La DGCCRF suspecte un site de ventes privées en ligne d’annonces de prix trompeuses

Dans un communiqué de presse du 10 janvier 2019, la DGCCRF a annoncé avoir transmis au Procureur de la République les conclusions de ses investigations sur les pratiques d’une société exploitant un site de ventes privées en ligne. Elle lui reproche en effet d’avoir "cherché à donner à ses clients l’illusion de faire une bonne affaire en mettant en place différentes stratégies frauduleuses visant à construire un « prix de référence » fictif". Elle rappelle que "la vente à distance sur Internet, tout particulièrement sous forme de vente « évènementielle », fait l'objet d'une attention particulière" de sa part. La DGCCRF souligne que "des pratiques déloyales consistant à annoncer des réductions de prix trompeuses construites à partir de prix de référence illusoires biaisent les choix des consommateurs et perturbent le bon fonctionnement des marchés en induisant une concurrence déloyale". Le dossier est désormais entre les mains de l’autorité judiciaire.

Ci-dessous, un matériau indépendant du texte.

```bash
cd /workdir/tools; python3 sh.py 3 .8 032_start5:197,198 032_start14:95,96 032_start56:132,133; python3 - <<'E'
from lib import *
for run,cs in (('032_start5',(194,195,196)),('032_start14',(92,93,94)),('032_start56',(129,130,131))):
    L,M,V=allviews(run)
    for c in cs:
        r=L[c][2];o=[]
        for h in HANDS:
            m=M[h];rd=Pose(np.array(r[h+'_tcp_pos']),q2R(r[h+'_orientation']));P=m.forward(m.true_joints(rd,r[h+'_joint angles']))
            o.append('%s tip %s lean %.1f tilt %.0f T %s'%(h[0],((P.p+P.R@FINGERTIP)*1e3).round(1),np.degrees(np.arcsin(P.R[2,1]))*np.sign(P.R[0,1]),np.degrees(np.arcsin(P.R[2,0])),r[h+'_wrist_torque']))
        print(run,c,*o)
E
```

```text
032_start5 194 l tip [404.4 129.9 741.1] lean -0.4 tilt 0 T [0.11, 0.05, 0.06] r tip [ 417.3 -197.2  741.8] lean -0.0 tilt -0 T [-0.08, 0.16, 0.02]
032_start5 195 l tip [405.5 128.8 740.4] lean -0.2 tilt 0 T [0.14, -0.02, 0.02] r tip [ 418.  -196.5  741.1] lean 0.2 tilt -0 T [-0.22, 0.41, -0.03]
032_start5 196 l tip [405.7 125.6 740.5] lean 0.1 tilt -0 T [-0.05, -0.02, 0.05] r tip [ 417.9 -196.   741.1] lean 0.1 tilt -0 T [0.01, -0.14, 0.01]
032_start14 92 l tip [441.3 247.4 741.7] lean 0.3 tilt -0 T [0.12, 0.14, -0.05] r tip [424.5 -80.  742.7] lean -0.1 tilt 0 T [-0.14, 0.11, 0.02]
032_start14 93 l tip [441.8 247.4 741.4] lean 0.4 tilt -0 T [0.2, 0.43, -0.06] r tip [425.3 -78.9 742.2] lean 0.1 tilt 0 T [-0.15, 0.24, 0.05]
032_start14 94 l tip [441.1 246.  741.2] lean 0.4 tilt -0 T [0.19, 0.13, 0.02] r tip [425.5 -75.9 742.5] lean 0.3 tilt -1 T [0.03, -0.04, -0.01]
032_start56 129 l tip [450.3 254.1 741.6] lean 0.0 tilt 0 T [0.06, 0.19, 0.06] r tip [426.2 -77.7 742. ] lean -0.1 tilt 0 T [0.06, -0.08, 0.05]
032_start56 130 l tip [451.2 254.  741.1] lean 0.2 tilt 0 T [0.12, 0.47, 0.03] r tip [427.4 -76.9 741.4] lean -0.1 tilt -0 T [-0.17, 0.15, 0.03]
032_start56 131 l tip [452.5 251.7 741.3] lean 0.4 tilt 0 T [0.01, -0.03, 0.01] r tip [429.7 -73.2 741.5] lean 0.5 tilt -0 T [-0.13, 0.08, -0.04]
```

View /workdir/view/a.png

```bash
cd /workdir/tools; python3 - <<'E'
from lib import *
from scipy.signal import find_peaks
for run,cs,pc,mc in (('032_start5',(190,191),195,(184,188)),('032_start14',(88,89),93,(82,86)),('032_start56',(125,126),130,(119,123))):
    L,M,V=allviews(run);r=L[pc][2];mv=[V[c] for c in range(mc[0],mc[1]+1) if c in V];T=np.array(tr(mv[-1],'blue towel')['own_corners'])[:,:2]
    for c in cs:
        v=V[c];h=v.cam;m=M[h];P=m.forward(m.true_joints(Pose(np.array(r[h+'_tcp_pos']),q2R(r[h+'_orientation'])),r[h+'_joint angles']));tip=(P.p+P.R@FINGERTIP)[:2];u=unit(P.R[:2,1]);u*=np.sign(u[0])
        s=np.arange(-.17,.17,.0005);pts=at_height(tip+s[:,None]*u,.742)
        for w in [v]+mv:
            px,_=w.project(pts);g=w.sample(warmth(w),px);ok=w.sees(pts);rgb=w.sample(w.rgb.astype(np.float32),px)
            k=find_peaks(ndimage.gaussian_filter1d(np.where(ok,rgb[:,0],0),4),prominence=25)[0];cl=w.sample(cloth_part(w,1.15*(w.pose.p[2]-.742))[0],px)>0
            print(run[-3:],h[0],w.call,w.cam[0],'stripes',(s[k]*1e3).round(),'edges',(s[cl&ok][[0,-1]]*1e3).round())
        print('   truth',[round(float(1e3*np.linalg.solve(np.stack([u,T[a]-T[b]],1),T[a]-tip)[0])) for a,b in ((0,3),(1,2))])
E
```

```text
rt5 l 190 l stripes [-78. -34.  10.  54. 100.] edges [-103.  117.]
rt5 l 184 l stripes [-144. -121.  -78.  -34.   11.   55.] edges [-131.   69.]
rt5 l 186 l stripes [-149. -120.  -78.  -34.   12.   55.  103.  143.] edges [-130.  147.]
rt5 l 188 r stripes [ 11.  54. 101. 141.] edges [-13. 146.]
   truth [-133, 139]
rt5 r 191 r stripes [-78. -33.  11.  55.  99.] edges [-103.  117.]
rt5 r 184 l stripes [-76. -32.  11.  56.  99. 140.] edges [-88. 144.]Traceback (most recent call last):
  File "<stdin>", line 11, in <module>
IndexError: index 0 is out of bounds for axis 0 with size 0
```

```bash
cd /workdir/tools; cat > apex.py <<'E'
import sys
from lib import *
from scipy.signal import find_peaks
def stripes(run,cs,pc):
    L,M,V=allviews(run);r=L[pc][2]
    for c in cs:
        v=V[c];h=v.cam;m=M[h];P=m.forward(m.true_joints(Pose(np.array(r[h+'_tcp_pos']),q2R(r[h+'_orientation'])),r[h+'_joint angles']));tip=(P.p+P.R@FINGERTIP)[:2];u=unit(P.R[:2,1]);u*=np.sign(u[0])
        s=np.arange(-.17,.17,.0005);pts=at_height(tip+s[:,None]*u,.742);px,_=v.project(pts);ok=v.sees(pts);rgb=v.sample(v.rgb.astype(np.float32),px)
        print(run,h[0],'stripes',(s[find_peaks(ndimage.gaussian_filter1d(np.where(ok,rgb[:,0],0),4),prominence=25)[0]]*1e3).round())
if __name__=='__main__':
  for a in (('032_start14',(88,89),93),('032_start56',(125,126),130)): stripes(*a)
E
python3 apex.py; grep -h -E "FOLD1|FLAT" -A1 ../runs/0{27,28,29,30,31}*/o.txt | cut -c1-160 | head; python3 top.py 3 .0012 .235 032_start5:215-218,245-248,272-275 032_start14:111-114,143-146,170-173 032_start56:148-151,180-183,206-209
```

Pour lire le communiqué de presse sur le site de la DGCCRF

Concurrence déloyale par réutilisation des signes distinctifs d’un tiers

Le 20 mai 2014, la Cour de cassation a confirmé la condamnation d'une société de vente dématérialisée de logiciels en référé pour concurrence déloyale. En l'espèce, cette société s'était vue reprocher par un éditeur d'antivirus d'avoir acheté des mots-clés Adwords reprenant sa marque et de l’avoir reproduite dans son lien URL, afin d'apparaître parmi les premiers dans les résultats de différents moteurs de recherche. En outre, la défenderesse distribuait la dernière version de l'antivirus à bas prix en utilisant les clés d'activation de versions antérieures, laissant croire au consommateur qu'il s'agissait de ventes promotionnelles. Confirmant le raisonnement des premiers juges, la Cour de cassation a considéré que ces faits faisaient ressortir "l'existence de pratiques déloyales dont résultait un risque de confusion sur l'origine des produits commercialisés par les deux sociétés, constitutif d'un trouble manifestement illicite".